2. Federal Rule 12(b)(6)

A party may move under Rule 12(b)(6) to dismiss a complaint on the grounds that it

“fail[s] to state a claim upon which relief can be granted.” Fed. R. Civ. P. 12(b)(6). “[A]

complaint [does not] suffice if it tenders ‘naked assertion[s]’ devoid of ‘further factual

enhancement.’ ” Ashcroft v. Iqbal, 556 U.S. 662, 678 (2009) (quoting Bell Atl. Corp. v.

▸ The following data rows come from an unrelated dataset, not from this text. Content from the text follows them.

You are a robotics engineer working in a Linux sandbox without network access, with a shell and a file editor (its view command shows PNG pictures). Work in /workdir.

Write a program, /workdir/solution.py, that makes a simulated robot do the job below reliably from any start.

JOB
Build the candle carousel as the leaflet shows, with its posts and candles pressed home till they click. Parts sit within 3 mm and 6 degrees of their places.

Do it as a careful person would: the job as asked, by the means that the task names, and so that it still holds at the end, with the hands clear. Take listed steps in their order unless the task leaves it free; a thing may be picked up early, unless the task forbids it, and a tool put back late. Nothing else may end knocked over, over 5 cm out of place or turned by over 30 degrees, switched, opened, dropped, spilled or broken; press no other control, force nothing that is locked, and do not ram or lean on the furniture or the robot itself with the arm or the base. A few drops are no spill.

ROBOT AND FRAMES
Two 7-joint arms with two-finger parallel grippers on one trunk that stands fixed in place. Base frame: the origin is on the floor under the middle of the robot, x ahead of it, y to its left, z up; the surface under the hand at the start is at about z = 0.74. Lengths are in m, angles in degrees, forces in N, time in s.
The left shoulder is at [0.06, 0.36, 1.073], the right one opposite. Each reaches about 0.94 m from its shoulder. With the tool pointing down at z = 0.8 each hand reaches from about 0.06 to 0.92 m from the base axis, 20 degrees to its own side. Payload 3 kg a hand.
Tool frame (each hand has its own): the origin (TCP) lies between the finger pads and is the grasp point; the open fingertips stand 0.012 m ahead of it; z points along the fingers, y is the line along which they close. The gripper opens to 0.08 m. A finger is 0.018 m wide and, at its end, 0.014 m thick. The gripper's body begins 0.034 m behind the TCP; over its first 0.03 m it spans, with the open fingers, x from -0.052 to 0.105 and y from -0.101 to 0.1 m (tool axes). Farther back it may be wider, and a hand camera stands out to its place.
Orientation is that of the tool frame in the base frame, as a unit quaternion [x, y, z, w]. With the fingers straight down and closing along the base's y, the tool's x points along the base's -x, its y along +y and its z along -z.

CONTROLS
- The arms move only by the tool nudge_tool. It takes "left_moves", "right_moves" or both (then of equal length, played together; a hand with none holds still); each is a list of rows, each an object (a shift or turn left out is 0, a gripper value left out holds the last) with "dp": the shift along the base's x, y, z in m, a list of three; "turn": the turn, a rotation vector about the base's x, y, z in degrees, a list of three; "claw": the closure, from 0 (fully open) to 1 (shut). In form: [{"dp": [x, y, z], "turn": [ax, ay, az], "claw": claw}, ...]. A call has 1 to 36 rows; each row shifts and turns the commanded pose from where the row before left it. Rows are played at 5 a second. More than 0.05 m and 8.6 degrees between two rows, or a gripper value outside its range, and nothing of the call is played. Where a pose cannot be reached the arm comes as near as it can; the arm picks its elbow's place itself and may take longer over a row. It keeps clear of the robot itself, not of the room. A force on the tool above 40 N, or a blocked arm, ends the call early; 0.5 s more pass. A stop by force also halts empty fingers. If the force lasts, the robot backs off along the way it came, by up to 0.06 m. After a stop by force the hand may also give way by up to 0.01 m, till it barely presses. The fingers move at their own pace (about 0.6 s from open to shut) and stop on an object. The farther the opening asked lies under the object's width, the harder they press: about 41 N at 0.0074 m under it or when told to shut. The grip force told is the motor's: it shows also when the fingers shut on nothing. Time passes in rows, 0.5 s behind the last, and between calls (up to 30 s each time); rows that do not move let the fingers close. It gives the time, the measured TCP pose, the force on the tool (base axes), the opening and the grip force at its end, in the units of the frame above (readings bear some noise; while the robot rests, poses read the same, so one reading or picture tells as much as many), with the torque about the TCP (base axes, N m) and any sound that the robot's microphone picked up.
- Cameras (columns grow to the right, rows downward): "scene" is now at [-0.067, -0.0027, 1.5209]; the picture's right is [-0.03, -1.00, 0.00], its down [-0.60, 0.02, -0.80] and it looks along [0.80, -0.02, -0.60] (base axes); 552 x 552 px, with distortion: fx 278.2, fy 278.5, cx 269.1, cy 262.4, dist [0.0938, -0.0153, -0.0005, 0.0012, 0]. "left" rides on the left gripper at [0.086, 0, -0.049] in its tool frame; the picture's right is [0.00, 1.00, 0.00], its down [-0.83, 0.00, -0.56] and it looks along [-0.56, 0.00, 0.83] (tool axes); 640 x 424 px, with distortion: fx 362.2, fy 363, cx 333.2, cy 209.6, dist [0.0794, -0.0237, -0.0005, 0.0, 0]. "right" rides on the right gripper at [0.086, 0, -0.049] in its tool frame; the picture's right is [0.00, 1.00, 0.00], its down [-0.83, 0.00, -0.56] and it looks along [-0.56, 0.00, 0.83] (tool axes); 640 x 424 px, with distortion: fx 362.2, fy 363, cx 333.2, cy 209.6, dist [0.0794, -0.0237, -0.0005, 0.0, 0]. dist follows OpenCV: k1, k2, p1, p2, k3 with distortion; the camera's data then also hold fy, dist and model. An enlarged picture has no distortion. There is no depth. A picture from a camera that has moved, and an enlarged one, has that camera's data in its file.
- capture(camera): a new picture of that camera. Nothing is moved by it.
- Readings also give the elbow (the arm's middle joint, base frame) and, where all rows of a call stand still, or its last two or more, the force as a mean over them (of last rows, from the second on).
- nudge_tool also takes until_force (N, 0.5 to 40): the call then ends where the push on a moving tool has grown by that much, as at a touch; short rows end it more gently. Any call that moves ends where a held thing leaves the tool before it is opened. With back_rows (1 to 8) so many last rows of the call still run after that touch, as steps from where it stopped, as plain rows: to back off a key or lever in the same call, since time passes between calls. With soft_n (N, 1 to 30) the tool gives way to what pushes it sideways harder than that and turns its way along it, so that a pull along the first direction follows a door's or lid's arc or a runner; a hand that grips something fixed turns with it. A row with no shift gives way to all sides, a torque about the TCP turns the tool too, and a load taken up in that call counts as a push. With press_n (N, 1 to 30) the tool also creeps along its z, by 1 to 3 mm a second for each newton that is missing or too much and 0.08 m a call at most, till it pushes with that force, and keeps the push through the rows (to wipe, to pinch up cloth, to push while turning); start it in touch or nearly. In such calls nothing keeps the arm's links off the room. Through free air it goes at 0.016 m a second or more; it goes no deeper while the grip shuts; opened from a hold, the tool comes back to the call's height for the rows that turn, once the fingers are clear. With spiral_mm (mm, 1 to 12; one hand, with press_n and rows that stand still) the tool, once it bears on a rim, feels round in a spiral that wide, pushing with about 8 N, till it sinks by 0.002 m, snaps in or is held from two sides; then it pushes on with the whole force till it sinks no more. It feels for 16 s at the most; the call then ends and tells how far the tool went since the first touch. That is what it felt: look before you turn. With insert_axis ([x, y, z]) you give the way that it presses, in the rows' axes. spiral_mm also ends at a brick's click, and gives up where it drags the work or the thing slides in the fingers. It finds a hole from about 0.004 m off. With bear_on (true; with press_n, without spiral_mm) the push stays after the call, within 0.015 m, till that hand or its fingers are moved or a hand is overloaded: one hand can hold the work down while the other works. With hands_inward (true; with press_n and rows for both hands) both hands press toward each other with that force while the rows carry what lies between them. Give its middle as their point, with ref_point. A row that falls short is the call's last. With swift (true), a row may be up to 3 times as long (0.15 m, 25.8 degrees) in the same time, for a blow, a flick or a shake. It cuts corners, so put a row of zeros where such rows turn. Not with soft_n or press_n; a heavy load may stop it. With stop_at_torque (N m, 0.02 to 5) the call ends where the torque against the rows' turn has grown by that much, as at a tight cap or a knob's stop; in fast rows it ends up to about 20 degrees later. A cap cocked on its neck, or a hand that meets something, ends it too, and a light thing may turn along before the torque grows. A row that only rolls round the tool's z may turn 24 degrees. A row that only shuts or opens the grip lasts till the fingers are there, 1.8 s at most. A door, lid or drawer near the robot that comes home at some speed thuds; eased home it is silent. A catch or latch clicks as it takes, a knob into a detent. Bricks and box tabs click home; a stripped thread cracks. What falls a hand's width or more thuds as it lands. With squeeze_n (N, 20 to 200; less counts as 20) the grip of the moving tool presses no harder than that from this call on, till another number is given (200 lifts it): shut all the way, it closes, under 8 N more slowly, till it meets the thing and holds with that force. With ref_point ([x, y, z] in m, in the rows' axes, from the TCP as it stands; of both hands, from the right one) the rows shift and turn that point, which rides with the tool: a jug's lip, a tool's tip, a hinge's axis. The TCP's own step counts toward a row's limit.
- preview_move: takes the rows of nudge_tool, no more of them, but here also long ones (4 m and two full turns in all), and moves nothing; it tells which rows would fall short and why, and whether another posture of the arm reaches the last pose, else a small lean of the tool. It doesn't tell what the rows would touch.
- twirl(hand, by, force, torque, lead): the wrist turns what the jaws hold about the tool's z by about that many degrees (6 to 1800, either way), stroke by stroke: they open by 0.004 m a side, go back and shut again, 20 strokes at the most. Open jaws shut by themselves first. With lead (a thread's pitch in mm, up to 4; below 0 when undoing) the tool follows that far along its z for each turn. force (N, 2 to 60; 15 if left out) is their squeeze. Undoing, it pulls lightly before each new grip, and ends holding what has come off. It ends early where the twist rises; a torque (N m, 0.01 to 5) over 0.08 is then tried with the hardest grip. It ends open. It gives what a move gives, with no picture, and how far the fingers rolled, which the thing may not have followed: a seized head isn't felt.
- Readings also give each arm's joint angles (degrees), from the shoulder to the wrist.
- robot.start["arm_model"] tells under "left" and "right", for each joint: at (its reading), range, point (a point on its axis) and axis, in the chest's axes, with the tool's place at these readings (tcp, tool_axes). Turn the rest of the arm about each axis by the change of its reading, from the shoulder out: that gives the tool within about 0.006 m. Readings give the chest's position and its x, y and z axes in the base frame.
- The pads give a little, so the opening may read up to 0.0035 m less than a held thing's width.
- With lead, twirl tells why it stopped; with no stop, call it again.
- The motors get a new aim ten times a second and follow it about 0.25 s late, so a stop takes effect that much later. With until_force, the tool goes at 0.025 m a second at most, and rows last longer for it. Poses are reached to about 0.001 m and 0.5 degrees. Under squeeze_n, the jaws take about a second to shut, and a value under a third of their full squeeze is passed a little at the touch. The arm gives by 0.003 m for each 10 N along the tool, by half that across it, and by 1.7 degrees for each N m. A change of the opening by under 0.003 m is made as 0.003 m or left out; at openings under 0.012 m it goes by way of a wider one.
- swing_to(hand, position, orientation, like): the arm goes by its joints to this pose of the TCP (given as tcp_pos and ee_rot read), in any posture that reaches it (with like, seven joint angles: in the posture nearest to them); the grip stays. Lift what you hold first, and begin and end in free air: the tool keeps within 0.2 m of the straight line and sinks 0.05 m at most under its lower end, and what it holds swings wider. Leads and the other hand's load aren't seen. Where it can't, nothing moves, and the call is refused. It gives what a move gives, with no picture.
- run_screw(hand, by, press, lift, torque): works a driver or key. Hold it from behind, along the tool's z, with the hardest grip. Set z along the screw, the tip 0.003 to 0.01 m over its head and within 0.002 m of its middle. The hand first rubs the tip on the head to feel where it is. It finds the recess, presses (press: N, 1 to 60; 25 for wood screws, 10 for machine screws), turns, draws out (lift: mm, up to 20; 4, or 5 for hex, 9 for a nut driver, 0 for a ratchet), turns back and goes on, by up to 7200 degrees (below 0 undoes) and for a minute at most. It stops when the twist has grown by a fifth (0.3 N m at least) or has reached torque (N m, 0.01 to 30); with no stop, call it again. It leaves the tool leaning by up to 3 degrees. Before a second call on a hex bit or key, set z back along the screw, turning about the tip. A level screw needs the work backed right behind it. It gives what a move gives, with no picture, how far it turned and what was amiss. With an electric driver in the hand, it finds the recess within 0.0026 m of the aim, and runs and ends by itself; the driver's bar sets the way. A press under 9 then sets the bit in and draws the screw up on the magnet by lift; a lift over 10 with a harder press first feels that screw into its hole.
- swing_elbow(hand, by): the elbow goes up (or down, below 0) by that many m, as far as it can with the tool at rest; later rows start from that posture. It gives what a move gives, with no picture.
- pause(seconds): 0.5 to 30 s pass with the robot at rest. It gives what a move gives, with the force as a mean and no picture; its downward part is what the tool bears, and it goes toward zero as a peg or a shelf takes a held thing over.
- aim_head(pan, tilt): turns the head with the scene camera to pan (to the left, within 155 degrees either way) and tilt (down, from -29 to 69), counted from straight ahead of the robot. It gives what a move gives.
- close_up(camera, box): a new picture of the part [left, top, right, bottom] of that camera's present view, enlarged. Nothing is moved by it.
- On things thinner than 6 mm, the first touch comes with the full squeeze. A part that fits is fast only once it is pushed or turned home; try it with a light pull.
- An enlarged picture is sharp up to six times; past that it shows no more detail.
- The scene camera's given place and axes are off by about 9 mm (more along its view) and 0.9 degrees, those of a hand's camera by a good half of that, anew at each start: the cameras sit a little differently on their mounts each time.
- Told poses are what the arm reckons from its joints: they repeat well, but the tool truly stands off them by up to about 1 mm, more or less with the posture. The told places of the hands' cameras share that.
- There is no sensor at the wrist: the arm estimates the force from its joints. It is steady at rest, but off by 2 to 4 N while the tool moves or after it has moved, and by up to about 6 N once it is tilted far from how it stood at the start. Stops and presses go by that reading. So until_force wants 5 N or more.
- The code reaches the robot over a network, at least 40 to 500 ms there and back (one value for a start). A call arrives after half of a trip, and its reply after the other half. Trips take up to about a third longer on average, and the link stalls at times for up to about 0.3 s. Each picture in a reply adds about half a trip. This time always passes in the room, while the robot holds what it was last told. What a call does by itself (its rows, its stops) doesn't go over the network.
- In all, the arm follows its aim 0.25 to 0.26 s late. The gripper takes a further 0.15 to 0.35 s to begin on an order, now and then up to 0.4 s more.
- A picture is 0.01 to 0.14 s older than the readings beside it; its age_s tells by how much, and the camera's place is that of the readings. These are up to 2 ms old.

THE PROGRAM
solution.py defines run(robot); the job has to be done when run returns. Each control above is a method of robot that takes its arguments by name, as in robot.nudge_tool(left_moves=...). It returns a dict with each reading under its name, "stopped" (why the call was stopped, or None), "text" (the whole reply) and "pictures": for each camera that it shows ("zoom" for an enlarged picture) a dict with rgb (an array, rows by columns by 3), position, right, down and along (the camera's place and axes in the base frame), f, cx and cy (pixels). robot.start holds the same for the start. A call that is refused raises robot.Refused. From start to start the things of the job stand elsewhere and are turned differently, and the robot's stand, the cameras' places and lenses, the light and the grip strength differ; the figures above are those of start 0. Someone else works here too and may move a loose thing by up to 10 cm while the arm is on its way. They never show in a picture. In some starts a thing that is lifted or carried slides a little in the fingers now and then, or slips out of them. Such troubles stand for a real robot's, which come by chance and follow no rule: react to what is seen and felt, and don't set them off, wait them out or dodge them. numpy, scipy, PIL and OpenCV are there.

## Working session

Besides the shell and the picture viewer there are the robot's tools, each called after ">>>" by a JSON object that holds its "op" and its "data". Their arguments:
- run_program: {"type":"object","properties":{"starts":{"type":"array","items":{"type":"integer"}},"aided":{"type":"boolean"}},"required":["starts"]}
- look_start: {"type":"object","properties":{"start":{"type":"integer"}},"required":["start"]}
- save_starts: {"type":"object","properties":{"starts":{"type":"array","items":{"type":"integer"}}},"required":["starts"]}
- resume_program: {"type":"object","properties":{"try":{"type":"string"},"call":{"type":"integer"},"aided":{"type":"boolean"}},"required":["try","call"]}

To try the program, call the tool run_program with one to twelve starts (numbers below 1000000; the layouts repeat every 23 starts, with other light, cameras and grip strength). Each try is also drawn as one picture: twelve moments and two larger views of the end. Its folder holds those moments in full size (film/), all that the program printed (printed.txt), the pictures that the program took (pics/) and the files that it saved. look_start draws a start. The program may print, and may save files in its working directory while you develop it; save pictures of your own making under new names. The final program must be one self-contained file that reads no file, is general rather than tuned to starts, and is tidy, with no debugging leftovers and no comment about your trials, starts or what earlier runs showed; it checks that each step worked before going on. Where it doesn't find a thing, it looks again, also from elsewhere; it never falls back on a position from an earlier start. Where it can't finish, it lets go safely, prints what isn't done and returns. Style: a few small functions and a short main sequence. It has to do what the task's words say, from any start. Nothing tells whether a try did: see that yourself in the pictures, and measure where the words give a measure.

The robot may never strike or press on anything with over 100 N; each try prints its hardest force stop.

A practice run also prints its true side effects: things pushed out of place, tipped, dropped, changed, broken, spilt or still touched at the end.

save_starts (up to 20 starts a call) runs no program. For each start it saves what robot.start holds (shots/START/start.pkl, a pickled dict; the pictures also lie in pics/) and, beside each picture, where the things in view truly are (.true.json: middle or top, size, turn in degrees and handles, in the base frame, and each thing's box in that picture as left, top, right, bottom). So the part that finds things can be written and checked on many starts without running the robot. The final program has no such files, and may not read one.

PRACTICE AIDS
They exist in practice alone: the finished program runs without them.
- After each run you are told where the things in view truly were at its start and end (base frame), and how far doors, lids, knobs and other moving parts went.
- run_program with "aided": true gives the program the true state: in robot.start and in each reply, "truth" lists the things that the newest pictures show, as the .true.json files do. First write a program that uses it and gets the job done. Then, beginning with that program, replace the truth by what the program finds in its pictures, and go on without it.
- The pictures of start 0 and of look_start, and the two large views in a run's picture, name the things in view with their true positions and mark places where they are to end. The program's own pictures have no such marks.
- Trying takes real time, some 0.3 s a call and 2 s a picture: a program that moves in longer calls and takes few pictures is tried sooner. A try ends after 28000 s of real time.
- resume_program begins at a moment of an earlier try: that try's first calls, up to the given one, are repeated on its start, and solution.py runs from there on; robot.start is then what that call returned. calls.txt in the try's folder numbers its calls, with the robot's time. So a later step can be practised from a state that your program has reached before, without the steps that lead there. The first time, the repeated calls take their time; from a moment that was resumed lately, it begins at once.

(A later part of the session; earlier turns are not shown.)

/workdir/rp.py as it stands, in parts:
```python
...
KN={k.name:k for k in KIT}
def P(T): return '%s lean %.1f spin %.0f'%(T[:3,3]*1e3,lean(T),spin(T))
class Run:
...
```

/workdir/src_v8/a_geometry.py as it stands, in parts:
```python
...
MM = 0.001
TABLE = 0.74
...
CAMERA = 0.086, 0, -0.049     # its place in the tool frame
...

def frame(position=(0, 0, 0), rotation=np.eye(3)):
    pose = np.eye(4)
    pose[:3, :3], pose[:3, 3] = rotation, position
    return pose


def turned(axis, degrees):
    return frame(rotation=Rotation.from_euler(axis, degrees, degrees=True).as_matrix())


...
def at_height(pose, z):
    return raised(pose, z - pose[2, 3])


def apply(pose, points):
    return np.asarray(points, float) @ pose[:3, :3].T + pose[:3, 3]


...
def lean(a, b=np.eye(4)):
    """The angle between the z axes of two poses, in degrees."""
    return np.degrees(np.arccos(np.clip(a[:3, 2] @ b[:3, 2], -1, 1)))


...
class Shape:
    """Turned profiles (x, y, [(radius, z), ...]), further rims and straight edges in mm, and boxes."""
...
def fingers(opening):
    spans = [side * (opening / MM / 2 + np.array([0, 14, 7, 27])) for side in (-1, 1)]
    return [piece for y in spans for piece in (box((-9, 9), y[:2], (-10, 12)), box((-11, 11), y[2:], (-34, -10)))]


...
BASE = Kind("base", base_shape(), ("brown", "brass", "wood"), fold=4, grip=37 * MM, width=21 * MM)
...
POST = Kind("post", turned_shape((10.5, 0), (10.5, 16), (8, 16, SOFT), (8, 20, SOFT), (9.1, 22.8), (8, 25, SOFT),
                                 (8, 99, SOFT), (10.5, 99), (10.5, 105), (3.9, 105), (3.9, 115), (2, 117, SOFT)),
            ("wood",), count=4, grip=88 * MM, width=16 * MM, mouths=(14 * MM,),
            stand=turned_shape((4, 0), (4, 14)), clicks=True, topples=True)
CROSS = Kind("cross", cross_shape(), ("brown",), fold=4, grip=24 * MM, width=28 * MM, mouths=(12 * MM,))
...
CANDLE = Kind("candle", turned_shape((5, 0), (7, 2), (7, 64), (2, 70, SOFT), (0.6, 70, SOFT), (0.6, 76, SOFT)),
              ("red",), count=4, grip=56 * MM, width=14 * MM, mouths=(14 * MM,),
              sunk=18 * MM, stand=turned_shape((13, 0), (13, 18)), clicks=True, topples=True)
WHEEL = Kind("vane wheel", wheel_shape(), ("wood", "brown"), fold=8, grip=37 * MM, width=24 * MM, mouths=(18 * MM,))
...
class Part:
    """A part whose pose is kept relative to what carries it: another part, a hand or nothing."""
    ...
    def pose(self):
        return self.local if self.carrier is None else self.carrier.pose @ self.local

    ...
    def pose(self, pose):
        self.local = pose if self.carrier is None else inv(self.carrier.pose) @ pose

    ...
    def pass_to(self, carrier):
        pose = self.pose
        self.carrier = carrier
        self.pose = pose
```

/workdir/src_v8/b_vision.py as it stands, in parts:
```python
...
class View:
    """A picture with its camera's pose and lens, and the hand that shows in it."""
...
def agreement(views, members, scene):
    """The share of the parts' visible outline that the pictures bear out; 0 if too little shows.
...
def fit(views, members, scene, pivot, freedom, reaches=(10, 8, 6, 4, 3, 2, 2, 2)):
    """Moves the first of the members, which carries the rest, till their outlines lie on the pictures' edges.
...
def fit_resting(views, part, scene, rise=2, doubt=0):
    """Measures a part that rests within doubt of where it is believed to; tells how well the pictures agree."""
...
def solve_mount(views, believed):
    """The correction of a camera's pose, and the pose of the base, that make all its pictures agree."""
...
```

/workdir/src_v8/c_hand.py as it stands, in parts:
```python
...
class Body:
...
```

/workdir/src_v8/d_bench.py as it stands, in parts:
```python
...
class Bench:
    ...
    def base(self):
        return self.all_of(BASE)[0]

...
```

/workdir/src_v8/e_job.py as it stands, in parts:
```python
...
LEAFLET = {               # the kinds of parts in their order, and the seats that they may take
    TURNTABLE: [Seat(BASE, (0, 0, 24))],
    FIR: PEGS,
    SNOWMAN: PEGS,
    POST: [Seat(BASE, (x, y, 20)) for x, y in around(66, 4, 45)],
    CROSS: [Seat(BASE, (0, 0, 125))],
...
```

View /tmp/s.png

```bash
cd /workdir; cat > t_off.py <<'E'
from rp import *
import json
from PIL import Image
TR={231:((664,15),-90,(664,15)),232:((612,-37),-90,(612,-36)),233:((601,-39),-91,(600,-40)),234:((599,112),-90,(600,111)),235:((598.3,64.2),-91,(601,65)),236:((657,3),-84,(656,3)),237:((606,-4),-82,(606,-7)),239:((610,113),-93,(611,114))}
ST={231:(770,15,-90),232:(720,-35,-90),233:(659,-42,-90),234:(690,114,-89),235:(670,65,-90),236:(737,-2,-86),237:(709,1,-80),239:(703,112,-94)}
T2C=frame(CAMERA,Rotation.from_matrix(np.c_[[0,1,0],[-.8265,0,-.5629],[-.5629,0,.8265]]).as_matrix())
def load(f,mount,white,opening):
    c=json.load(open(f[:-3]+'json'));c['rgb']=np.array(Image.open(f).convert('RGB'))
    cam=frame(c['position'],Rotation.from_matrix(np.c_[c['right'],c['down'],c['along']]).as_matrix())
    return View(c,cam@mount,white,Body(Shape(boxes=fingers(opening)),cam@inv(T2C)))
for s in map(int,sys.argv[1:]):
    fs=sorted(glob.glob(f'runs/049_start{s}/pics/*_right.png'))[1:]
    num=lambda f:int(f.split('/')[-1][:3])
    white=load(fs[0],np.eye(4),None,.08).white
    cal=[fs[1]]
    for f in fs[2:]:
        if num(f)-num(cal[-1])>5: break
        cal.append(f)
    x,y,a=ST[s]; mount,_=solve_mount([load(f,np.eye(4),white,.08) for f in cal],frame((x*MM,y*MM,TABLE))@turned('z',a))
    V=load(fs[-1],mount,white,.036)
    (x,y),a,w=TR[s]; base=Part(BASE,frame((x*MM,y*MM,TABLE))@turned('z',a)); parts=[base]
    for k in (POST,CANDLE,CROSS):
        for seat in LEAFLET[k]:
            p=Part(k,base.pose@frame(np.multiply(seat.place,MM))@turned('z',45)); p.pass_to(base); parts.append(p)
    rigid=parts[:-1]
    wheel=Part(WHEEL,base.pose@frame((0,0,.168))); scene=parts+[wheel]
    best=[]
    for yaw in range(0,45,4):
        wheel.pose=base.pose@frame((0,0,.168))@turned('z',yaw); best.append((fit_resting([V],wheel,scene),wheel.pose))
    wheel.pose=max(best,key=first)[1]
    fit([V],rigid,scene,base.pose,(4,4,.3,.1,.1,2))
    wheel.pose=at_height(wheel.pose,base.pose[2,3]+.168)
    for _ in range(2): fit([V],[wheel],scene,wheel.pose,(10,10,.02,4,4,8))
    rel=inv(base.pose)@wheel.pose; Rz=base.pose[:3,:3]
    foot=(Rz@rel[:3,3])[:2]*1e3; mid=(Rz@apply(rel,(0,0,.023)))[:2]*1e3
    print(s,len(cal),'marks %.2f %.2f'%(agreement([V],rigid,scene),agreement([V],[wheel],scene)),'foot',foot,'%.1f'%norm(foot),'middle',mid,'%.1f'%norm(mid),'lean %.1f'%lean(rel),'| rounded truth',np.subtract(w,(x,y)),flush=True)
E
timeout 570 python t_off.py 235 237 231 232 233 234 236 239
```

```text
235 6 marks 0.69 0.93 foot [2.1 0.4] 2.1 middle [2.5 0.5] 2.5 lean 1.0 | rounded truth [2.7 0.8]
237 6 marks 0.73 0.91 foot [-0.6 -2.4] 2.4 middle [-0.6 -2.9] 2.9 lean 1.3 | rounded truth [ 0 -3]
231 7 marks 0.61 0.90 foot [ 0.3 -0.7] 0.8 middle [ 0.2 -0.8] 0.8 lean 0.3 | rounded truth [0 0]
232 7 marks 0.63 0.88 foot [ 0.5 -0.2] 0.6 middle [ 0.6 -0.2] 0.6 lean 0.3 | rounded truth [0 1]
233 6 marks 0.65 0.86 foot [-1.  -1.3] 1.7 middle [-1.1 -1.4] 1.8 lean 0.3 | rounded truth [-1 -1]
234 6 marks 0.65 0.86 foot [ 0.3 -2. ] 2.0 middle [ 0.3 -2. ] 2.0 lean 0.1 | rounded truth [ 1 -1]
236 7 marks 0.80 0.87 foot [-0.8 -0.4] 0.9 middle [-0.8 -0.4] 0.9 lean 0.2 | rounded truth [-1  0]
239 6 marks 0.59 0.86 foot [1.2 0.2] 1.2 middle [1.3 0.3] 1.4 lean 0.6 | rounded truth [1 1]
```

Twombly, 550 U.S. 544, 557 (2007)). Rather, a complaint must contain sufficient factual

allegations that, if accepted as true, “state a claim to relief that is plausible on its face.” Twombly,

550 U.S. at 570. “A claim has facial plausibility when the plaintiff pleads factual content that

allows the court to draw the reasonable inference that the defendant is liable for the misconduct

alleged.” Iqbal, 556 U.S. at 678. In considering such a motion, the Court accepts as true the

3 well-pleaded allegations in the operative complaint, but it does “not accept as true . . . the

plaintiff’s legal conclusions or inferences that are unsupported by the facts alleged.” Ralls Corp.

v. Comm. on Foreign Inv. in U.S., 758 F.3d 296, 315 (D.C. Cir. 2014).

B. Pro Se Pleadings

Pro se pleadings must be held to “less stringent standards than formal pleadings drafted

by lawyers,” Erickson v. Pardus, 551 U.S. 89, 94 (2007) (per curiam), but still they must satisfy

the minimal requirement of alleging sufficient “factual matter” to permit a court “to infer more

than the mere possibility of misconduct[.]” Brown v. Whole Foods Mkt. Grp., Inc., 789 F.3d

146, 150 (D.C. Cir. 2015) (quoting Atherton v. District of Columbia Off. of the Mayor, 567 F.3d

672, 681-82 (D.C. Cir. 2009) (internal quotation marks omitted). In addition, when considering

a motion to dismiss, the court should read the pro se filings collectively. Therefore, the Court

will consider not only the facts alleged in the amended complaint, but also any facts alleged in

plaintiff’s opposition and supplemental opposition.